TCM graphical interface shows the detailed information of this call intuitively. You can see that the client request enters the system from Ingressgateway, and then calls the EShop micro service checkout interface. There are three child span calls of checkout, corresponding to inventory respectively. REST interfaces for billing and Delivery.
Use OpenTracing to pass the distributed trace context
OpenTracing provides A Spring-based code burial point, so we can use the OpenTracing Spring framework to provide the passing of HTTP headers to avoid this hard coding. Using OpenTracing to pass distributed trace context in Spring is as simple as the following two steps:
- Declare dependencies on the OpenTracing SPring Cloud Starter in the Maven POM file. In addition, since Istio uses Zipkin’s reporting interface, we also need to introduce Zipkin’s dependencies.

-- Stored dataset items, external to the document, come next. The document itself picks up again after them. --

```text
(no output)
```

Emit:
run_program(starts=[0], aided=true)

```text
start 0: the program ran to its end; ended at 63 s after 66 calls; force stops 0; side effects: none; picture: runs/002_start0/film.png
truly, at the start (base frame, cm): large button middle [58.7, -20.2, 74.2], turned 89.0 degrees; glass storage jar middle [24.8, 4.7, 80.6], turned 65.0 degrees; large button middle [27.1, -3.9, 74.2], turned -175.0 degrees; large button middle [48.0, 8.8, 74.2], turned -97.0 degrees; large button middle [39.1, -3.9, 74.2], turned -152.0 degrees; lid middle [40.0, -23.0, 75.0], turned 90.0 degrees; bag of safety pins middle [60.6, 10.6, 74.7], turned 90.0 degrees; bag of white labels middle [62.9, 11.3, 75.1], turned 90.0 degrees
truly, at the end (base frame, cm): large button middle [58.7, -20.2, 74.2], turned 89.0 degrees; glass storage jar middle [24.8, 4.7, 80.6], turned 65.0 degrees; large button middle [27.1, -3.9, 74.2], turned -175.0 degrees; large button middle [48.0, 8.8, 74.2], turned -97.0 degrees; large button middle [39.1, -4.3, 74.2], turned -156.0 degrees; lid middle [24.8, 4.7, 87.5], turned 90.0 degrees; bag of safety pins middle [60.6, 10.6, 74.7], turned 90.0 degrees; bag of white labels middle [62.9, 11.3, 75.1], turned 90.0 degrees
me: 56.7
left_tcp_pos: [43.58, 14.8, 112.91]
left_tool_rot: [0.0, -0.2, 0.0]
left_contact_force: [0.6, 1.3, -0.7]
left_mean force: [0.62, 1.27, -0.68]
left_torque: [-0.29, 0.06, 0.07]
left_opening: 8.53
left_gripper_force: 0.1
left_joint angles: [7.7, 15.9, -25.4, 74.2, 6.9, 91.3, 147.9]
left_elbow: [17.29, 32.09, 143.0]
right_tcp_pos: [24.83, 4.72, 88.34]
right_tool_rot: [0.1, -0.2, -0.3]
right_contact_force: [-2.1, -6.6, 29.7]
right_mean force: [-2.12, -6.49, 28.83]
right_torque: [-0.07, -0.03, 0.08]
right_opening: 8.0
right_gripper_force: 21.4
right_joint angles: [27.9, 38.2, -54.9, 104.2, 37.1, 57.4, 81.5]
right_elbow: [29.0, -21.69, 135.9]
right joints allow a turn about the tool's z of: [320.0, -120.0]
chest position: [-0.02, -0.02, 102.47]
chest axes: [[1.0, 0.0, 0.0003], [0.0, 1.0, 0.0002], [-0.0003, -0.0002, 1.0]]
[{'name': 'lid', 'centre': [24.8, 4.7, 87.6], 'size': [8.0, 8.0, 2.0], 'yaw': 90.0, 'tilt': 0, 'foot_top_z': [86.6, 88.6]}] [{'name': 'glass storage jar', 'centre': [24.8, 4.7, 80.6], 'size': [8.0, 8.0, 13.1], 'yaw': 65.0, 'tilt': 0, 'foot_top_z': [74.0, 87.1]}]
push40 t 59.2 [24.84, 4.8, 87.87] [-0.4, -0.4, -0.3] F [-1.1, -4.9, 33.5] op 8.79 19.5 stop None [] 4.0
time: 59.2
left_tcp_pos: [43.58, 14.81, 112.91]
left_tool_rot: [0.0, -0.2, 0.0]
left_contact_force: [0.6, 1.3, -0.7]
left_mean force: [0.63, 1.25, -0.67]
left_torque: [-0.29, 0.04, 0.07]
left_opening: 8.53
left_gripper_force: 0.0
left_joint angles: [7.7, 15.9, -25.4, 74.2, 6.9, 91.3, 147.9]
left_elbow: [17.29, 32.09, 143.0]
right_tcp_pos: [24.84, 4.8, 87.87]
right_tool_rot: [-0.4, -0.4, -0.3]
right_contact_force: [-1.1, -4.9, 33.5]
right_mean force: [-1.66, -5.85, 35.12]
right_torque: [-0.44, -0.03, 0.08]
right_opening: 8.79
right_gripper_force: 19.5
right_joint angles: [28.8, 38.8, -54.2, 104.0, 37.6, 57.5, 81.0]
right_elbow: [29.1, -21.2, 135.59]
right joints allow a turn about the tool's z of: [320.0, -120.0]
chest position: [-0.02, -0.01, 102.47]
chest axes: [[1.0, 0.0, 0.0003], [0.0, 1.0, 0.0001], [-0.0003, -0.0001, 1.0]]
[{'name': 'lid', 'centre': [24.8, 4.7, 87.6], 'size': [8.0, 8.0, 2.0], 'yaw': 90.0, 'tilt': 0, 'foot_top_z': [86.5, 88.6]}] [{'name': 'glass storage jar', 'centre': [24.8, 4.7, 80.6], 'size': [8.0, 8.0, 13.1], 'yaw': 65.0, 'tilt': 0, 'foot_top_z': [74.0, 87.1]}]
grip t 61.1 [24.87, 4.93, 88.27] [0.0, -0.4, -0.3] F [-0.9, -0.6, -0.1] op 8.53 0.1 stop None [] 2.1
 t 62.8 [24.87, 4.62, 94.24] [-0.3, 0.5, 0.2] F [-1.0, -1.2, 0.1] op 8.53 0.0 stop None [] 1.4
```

- Declare a Tracer bean in the Spring Application. As shown below, note that we need to set the zpkin reporting address in Istio to OKHttpSernder.
@Bean
public io.opentracing.Tracer zipkinTracer() {
String zipkinEndpoint = System.getenv("ZIPKIN_ENDPOINT");
if (zipkinEndpoint == null || zipkinEndpoint == ""){
zipkinEndpoint = "http://zipkin.istio-system:9411/api/v2/spans";
}
OkHttpSender sender = OkHttpSender.create(zipkinEndpoint);
Reporter spanReporter = AsyncReporter.create(sender);
Tracing braveTracing = Tracing.newBuilder()
.localServiceName("my-service")
.propagationFactory(B3Propagation.FACTORY)
.spanReporter(spanReporter)
.build();
Tracing braveTracer = Tracing.newBuilder()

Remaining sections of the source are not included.